09-09-2012, 12:28 PM (This post was last modified: 09-10-2012, 03:08 AM by zykure.)
I updated my system to Ubuntu 12.04 today, and will re-run the benchmark tonight. The system specs are the same as noted in my previous post (host: supernova). I'm still using the updated graphics drivers from the PPA, so now I have Mesa 9.0 (previously 8.1), and I think performance in Xonotic increased somewhat from my first observations. Results will be posted soon!
EDIT: Damn, my computer shuts down after some time when using 3D apps (dunno if it's overheating, I don't think so). And I have some texture errors in Xonotic. Maybe I'll have to switch back to Mesa 8
(09-10-2012, 06:44 AM)Maddin Wrote: You problem with the computer shutting down randomly could be same problem I had with Ubuntu 12.04. X.org server seems to crash VERY often...
Hm well, it isn't just Xorg I guess. I had some full system freezes from time to time before (everything froze including the mouse cursor). But now it's just powering off instantly
09-11-2012, 01:20 AM (This post was last modified: 09-11-2012, 01:25 AM by zykure.)
Whee, it seems that I fixed that shutdown issue. What I did is go back to the default options for the i915 graphics driver module:
Code:
i915.i915_enable_rc6=0 i915.i915_enable_fbc=0
I changed both of these to "enabled" a while ago under Ubuntu 11.10 (and 11.04), and there it worked without problems. Maybe the 9.0 development version of the Mesa drivers can't handle these options yet.

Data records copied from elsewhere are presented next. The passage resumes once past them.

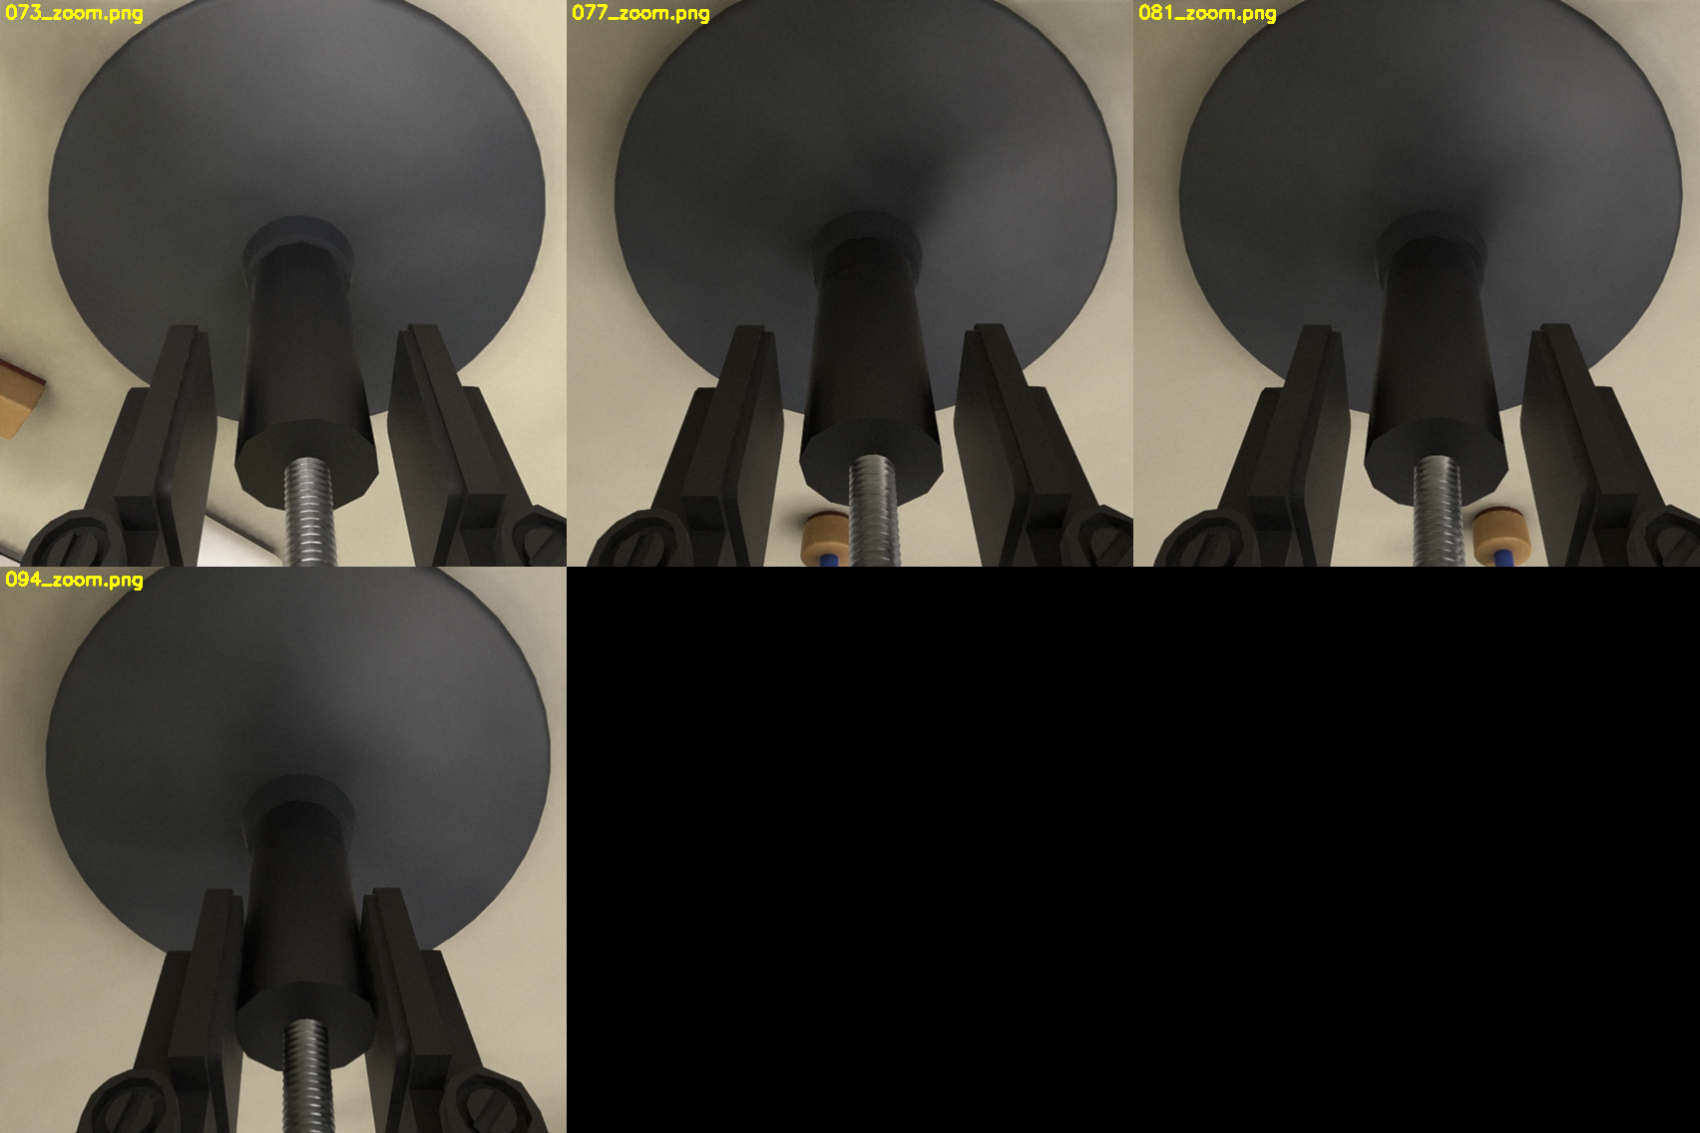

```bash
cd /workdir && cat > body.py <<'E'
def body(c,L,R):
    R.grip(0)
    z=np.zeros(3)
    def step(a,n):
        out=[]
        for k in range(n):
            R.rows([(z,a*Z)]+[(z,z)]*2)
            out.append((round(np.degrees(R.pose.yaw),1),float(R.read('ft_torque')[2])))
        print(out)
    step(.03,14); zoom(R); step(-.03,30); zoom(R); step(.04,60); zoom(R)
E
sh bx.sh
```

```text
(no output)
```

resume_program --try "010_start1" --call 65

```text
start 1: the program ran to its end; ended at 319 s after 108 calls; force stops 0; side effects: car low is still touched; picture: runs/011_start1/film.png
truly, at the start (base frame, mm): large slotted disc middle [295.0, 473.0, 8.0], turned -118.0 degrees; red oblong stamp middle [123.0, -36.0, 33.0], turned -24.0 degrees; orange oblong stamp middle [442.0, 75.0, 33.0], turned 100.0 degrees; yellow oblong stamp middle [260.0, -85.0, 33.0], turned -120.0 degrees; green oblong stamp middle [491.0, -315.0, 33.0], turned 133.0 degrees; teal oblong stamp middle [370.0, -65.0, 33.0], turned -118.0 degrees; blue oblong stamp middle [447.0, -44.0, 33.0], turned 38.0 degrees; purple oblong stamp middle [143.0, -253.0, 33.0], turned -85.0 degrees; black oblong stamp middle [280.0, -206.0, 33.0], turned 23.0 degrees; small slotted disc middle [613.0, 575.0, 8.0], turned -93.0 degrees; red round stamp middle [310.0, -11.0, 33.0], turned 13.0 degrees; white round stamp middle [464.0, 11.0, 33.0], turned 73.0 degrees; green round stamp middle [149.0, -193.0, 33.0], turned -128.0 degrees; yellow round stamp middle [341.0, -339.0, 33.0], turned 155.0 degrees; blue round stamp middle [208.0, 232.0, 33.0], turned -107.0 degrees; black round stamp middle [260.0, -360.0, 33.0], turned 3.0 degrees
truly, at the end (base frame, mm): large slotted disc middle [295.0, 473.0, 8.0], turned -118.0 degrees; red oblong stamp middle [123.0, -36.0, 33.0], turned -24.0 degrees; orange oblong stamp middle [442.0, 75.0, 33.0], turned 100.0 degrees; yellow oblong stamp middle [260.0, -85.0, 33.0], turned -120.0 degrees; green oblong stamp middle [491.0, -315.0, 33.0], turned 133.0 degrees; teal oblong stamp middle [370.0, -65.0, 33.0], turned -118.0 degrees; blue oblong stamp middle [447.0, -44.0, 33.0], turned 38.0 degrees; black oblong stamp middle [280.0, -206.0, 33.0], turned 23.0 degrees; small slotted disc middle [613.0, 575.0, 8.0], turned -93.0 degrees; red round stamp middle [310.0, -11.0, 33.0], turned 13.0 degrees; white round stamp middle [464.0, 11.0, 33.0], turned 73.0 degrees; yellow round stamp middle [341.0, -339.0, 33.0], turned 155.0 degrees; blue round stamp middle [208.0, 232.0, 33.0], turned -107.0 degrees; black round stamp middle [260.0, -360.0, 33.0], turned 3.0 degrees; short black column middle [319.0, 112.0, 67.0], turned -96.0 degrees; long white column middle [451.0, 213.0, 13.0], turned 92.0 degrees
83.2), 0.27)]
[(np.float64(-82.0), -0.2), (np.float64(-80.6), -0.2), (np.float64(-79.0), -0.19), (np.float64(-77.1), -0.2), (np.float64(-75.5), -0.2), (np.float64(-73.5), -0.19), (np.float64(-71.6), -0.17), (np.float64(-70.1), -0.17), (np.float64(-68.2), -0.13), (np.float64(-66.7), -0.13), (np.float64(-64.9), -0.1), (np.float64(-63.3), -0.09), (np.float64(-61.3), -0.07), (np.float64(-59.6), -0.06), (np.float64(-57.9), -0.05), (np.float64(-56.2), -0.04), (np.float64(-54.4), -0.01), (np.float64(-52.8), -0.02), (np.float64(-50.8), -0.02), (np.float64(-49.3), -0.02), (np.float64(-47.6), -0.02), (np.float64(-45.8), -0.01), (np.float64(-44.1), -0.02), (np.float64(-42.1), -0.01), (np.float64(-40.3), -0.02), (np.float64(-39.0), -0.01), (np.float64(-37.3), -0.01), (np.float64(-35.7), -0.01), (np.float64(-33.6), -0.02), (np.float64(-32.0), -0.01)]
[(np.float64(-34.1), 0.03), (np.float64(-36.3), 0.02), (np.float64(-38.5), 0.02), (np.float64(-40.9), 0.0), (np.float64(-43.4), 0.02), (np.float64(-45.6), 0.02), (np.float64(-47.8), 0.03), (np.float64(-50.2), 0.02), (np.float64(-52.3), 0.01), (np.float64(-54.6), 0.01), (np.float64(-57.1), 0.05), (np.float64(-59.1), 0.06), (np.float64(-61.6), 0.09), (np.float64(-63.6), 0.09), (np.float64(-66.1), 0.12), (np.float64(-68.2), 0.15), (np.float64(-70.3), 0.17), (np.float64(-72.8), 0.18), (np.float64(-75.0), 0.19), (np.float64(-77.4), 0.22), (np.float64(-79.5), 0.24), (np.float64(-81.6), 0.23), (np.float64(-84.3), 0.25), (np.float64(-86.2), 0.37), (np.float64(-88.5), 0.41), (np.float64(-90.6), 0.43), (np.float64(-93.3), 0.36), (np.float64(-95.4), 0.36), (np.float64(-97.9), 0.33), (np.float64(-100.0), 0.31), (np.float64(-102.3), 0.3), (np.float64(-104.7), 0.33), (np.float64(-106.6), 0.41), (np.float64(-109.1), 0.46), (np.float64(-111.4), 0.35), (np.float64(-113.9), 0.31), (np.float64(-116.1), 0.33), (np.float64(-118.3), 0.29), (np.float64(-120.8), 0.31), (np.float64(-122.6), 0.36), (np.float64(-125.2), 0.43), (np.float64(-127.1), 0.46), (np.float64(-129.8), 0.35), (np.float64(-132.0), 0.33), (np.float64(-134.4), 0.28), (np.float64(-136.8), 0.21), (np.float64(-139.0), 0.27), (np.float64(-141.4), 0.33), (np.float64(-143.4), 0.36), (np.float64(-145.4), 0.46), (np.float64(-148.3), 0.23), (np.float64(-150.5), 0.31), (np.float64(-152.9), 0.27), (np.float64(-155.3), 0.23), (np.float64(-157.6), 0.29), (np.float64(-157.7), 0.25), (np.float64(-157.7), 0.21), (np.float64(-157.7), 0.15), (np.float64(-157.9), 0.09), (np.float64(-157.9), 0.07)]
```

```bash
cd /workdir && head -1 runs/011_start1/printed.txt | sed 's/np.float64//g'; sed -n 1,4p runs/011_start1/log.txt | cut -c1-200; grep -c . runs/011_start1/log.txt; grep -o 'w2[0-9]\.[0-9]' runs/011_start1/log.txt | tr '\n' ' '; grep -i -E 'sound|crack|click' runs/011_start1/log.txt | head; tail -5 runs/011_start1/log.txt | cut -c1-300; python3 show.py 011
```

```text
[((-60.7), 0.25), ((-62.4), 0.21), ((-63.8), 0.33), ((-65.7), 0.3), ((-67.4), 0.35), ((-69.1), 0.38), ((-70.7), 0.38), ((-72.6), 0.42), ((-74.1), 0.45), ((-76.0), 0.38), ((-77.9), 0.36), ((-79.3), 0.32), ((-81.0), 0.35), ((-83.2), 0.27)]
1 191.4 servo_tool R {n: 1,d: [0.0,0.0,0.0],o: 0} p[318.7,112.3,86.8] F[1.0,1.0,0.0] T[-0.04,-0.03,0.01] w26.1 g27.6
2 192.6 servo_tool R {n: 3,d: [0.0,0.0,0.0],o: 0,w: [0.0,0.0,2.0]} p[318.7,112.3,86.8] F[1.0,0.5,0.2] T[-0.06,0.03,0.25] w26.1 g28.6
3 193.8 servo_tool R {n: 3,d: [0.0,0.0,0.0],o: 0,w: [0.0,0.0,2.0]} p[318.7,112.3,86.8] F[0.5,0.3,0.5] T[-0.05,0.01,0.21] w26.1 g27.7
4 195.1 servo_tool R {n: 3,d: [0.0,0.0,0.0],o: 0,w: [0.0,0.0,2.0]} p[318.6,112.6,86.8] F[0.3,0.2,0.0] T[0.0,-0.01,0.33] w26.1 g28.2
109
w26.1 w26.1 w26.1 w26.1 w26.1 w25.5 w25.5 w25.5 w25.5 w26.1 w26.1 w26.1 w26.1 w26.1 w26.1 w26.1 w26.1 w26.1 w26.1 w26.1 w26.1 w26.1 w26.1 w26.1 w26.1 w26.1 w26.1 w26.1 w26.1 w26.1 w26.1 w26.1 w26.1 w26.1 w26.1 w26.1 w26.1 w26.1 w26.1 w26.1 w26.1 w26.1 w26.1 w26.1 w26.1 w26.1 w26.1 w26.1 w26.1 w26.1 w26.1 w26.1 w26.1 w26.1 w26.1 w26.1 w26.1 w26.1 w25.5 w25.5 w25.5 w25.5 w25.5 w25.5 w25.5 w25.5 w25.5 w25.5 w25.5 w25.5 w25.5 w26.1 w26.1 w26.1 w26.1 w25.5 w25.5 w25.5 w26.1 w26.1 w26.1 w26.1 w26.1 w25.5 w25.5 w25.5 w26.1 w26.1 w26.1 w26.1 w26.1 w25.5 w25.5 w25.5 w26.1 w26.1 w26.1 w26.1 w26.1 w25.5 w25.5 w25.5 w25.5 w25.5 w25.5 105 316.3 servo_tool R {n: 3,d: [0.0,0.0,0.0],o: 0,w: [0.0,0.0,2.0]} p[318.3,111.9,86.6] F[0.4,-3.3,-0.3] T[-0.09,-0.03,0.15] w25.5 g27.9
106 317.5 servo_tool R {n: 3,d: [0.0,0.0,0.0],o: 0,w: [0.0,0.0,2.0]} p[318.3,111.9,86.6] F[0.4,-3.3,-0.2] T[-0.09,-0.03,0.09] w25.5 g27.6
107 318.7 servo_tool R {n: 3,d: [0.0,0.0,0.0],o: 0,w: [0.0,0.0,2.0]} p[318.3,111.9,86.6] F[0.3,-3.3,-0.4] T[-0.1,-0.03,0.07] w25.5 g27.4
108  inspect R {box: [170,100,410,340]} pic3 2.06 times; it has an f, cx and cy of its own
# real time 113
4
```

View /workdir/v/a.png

Anyway, here are my results. I observed a noticable performance increase again; dunno if it's related to the system upgrade in general or related to the Mesa 9.0 drivers. The larger performance increases happens with the higher settings, therefore I guess Mesa 9.0 can handle shaders and the like more efficiently (see below, I noted the fps increase against Ubuntu 11.10/Mesa 8.1-devel).
System details:
Host: supernova
CPU: Intel i3-2310M, 4 Cores @2.10 GHz
RAM: 4GB
Graphics Vendor: Intel Open Source Technology Center (same hardware, but Vendor changed in this release)
Graphics Card: Mesa DRI Intel SandyBridge Mobile
Graphics Driver: 3.0 Mesa 9.1-devel
OS: Ubuntu 12.04 x86_64 / Kernel 3.2.0-31-generic
Today, I want to talk to you about a thread I made over on the Alien Arena forums a few weeks ago.
I told the devs that I was getting low fps and they responded by changing the way animations were handled (from being CPU dependant to being GPU dependant).
Needless to say, with the new code enabled, the framerate has increased massively!
Doing that would indeed be a massive improvement, also allowing level designers using a lot more models and such things. But first someone needs to know how to do that and then actually implement it.